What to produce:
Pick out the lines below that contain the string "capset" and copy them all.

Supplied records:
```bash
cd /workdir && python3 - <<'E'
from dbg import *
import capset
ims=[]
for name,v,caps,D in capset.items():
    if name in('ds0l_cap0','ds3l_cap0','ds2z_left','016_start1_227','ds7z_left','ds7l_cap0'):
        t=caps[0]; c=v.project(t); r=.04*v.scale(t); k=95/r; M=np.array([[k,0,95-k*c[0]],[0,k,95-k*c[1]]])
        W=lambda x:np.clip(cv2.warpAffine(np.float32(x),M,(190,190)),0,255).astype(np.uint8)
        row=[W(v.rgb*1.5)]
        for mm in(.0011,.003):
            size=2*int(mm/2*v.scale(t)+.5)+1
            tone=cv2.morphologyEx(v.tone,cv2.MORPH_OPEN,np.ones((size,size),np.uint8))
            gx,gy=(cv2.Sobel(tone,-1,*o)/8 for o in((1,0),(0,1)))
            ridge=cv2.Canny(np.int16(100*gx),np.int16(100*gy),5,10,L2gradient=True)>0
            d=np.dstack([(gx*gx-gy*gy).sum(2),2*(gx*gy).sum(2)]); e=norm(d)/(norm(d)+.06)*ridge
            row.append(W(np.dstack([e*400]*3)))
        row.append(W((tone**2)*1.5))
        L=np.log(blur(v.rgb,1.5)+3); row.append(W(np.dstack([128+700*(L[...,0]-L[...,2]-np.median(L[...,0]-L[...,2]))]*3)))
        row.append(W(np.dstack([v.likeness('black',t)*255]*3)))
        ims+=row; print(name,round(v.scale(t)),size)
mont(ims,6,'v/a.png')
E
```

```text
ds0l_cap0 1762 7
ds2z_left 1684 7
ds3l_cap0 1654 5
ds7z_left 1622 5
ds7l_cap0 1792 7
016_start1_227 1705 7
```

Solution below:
import capset
for name,v,caps,D in capset.items():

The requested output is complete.